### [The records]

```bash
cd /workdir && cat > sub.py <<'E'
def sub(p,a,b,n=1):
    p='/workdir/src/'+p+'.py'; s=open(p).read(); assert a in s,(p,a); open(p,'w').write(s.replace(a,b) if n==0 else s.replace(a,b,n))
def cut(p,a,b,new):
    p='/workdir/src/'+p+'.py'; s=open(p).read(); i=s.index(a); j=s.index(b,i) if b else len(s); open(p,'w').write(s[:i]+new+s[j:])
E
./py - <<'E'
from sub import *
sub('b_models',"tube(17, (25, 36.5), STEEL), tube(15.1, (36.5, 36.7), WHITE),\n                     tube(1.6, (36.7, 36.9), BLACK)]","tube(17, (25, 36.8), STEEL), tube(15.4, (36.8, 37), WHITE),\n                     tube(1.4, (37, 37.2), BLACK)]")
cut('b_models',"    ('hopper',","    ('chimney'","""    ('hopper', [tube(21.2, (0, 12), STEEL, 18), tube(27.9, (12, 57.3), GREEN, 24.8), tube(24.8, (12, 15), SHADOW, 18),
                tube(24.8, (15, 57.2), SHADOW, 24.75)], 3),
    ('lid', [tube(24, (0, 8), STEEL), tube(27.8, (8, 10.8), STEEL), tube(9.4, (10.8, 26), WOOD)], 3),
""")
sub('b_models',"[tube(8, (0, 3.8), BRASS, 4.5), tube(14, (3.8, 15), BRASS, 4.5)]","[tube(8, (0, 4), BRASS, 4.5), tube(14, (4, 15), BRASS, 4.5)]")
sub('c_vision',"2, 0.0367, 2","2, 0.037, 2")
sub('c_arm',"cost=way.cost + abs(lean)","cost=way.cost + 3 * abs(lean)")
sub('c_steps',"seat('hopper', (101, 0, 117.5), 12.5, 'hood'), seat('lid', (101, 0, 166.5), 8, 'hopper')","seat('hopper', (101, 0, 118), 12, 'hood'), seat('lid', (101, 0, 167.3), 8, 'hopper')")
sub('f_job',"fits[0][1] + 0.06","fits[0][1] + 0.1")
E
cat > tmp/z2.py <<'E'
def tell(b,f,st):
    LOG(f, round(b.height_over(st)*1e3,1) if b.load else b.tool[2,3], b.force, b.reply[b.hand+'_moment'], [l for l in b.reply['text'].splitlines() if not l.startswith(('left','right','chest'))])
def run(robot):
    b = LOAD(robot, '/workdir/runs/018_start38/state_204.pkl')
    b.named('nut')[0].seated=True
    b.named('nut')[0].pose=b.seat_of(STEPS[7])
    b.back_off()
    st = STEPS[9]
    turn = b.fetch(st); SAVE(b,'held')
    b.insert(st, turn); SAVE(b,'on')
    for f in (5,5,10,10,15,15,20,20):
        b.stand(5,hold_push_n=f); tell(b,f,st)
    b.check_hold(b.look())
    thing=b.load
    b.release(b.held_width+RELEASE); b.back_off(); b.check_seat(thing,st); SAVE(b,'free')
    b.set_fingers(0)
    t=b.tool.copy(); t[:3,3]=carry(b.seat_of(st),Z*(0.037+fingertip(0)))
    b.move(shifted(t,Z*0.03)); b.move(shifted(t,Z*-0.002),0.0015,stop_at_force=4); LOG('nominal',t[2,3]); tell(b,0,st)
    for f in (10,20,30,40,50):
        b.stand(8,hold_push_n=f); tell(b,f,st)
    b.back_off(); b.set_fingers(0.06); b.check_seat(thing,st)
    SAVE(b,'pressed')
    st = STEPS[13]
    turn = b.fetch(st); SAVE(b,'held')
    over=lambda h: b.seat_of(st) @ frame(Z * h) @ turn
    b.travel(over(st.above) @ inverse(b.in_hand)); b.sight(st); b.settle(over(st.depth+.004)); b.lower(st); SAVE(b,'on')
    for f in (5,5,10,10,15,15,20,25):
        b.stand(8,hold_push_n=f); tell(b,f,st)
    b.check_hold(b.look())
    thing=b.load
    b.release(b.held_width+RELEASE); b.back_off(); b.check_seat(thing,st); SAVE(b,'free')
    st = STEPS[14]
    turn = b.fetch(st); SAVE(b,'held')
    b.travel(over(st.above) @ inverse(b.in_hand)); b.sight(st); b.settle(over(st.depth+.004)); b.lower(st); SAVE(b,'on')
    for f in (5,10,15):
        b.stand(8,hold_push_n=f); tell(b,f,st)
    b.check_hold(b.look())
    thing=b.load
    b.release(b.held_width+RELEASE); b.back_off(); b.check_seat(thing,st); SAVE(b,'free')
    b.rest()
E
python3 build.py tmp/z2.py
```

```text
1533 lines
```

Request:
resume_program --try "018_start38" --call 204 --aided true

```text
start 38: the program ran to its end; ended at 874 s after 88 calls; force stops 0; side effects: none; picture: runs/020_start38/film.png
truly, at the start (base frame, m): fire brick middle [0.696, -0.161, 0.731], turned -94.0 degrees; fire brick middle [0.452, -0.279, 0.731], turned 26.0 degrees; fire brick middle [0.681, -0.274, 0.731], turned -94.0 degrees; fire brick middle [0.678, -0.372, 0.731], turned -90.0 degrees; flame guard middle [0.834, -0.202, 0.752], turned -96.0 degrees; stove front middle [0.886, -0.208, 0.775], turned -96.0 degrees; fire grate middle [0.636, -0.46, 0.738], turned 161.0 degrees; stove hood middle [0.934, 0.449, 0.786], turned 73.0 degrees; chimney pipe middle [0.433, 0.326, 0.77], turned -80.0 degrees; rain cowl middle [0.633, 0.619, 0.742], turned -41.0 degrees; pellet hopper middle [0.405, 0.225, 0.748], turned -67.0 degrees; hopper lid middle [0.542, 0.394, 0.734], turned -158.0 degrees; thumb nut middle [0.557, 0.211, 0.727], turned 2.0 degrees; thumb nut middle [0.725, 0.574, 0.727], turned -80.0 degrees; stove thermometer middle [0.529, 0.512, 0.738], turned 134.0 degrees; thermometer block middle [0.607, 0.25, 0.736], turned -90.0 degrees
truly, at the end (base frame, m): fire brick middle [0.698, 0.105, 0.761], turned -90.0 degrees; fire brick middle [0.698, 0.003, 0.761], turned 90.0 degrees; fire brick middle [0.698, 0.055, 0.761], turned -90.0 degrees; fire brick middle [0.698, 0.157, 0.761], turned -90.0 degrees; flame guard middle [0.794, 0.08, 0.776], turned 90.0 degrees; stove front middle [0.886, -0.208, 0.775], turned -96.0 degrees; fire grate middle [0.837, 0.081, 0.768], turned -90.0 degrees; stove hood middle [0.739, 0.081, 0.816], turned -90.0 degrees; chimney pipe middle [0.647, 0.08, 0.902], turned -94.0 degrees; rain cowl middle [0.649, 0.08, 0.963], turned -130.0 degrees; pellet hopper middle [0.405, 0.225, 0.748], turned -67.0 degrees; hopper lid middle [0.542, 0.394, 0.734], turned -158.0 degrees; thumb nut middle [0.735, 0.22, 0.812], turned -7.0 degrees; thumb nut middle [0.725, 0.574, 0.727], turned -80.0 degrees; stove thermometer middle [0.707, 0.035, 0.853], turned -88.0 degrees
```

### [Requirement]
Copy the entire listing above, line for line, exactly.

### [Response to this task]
```bash
cd /workdir && cat > sub.py <<'E'
def sub(p,a,b,n=1):
    p='/workdir/src/'+p+'.py'; s=open(p).read(); assert a in s,(p,a); open(p,'w').write(s.replace(a,b) if n==0 else s.replace(a,b,n))
def cut(p,a,b,new):
    p='/workdir/src/'+p+'.py'; s=open(p).read(); i=s.index(a); j=s.index(b,i) if b else len(s); open(p,'w').write(s[:i]+new+s[j:])
E
./py - <<'E'
from sub import *
sub('b_models',"tube(17, (25, 36.5), STEEL), tube(15.1, (36.5, 36.7), WHITE),\n                     tube(1.6, (36.7, 36.9), BLACK)]","tube(17, (25, 36.8), STEEL), tube(15.4, (36.8, 37), WHITE),\n                     tube(1.4, (37, 37.2), BLACK)]")
cut('b_models',"    ('hopper',","    ('chimney'","""    ('hopper', [tube(21.2, (0, 12), STEEL, 18), tube(27.9, (12, 57.3), GREEN, 24.8), tube(24.8, (12, 15), SHADOW, 18),
                tube(24.8, (15, 57.2), SHADOW, 24.75)], 3),
    ('lid', [tube(24, (0, 8), STEEL), tube(27.8, (8, 10.8), STEEL), tube(9.4, (10.8, 26), WOOD)], 3),
""")
sub('b_models',"[tube(8, (0, 3.8), BRASS, 4.5), tube(14, (3.8, 15), BRASS, 4.5)]","[tube(8, (0, 4), BRASS, 4.5), tube(14, (4, 15), BRASS, 4.5)]")
sub('c_vision',"2, 0.0367, 2","2, 0.037, 2")
sub('c_arm',"cost=way.cost + abs(lean)","cost=way.cost + 3 * abs(lean)")
sub('c_steps',"seat('hopper', (101, 0, 117.5), 12.5, 'hood'), seat('lid', (101, 0, 166.5), 8, 'hopper')","seat('hopper', (101, 0, 118), 12, 'hood'), seat('lid', (101, 0, 167.3), 8, 'hopper')")
sub('f_job',"fits[0][1] + 0.06","fits[0][1] + 0.1")
E
cat > tmp/z2.py <<'E'
def tell(b,f,st):
    LOG(f, round(b.height_over(st)*1e3,1) if b.load else b.tool[2,3], b.force, b.reply[b.hand+'_moment'], [l for l in b.reply['text'].splitlines() if not l.startswith(('left','right','chest'))])
def run(robot):
    b = LOAD(robot, '/workdir/runs/018_start38/state_204.pkl')
    b.named('nut')[0].seated=True
    b.named('nut')[0].pose=b.seat_of(STEPS[7])
    b.back_off()
    st = STEPS[9]
    turn = b.fetch(st); SAVE(b,'held')
    b.insert(st, turn); SAVE(b,'on')
    for f in (5,5,10,10,15,15,20,20):
        b.stand(5,hold_push_n=f); tell(b,f,st)
    b.check_hold(b.look())
    thing=b.load
    b.release(b.held_width+RELEASE); b.back_off(); b.check_seat(thing,st); SAVE(b,'free')
    b.set_fingers(0)
    t=b.tool.copy(); t[:3,3]=carry(b.seat_of(st),Z*(0.037+fingertip(0)))
    b.move(shifted(t,Z*0.03)); b.move(shifted(t,Z*-0.002),0.0015,stop_at_force=4); LOG('nominal',t[2,3]); tell(b,0,st)
    for f in (10,20,30,40,50):
        b.stand(8,hold_push_n=f); tell(b,f,st)
    b.back_off(); b.set_fingers(0.06); b.check_seat(thing,st)
    SAVE(b,'pressed')
    st = STEPS[13]
    turn = b.fetch(st); SAVE(b,'held')
    over=lambda h: b.seat_of(st) @ frame(Z * h) @ turn
    b.travel(over(st.above) @ inverse(b.in_hand)); b.sight(st); b.settle(over(st.depth+.004)); b.lower(st); SAVE(b,'on')
    for f in (5,5,10,10,15,15,20,25):
        b.stand(8,hold_push_n=f); tell(b,f,st)
    b.check_hold(b.look())
    thing=b.load
    b.release(b.held_width+RELEASE); b.back_off(); b.check_seat(thing,st); SAVE(b,'free')
    st = STEPS[14]
    turn = b.fetch(st); SAVE(b,'held')
    b.travel(over(st.above) @ inverse(b.in_hand)); b.sight(st); b.settle(over(st.depth+.004)); b.lower(st); SAVE(b,'on')
    for f in (5,10,15):
        b.stand(8,hold_push_n=f); tell(b,f,st)
    b.check_hold(b.look())
    thing=b.load
    b.release(b.held_width+RELEASE); b.back_off(); b.check_seat(thing,st); SAVE(b,'free')
    b.rest()
E
python3 build.py tmp/z2.py
```

```text
1533 lines
```

Request:
resume_program --try "018_start38" --call 204 --aided true

```text
start 38: the program ran to its end; ended at 874 s after 88 calls; force stops 0; side effects: none; picture: runs/020_start38/film.png
truly, at the start (base frame, m): fire brick middle [0.696, -0.161, 0.731], turned -94.0 degrees; fire brick middle [0.452, -0.279, 0.731], turned 26.0 degrees; fire brick middle [0.681, -0.274, 0.731], turned -94.0 degrees; fire brick middle [0.678, -0.372, 0.731], turned -90.0 degrees; flame guard middle [0.834, -0.202, 0.752], turned -96.0 degrees; stove front middle [0.886, -0.208, 0.775], turned -96.0 degrees; fire grate middle [0.636, -0.46, 0.738], turned 161.0 degrees; stove hood middle [0.934, 0.449, 0.786], turned 73.0 degrees; chimney pipe middle [0.433, 0.326, 0.77], turned -80.0 degrees; rain cowl middle [0.633, 0.619, 0.742], turned -41.0 degrees; pellet hopper middle [0.405, 0.225, 0.748], turned -67.0 degrees; hopper lid middle [0.542, 0.394, 0.734], turned -158.0 degrees; thumb nut middle [0.557, 0.211, 0.727], turned 2.0 degrees; thumb nut middle [0.725, 0.574, 0.727], turned -80.0 degrees; stove thermometer middle [0.529, 0.512, 0.738], turned 134.0 degrees; thermometer block middle [0.607, 0.25, 0.736], turned -90.0 degrees
truly, at the end (base frame, m): fire brick middle [0.698, 0.105, 0.761], turned -90.0 degrees; fire brick middle [0.698, 0.003, 0.761], turned 90.0 degrees; fire brick middle [0.698, 0.055, 0.761], turned -90.0 degrees; fire brick middle [0.698, 0.157, 0.761], turned -90.0 degrees; flame guard middle [0.794, 0.08, 0.776], turned 90.0 degrees; stove front middle [0.886, -0.208, 0.775], turned -96.0 degrees; fire grate middle [0.837, 0.081, 0.768], turned -90.0 degrees; stove hood middle [0.739, 0.081, 0.816], turned -90.0 degrees; chimney pipe middle [0.647, 0.08, 0.902], turned -94.0 degrees; rain cowl middle [0.649, 0.08, 0.963], turned -130.0 degrees; pellet hopper middle [0.405, 0.225, 0.748], turned -67.0 degrees; hopper lid middle [0.542, 0.394, 0.734], turned -158.0 degrees; thumb nut middle [0.735, 0.22, 0.812], turned -7.0 degrees; thumb nut middle [0.725, 0.574, 0.727], turned -80.0 degrees; stove thermometer middle [0.707, 0.035, 0.853], turned -88.0 degrees
```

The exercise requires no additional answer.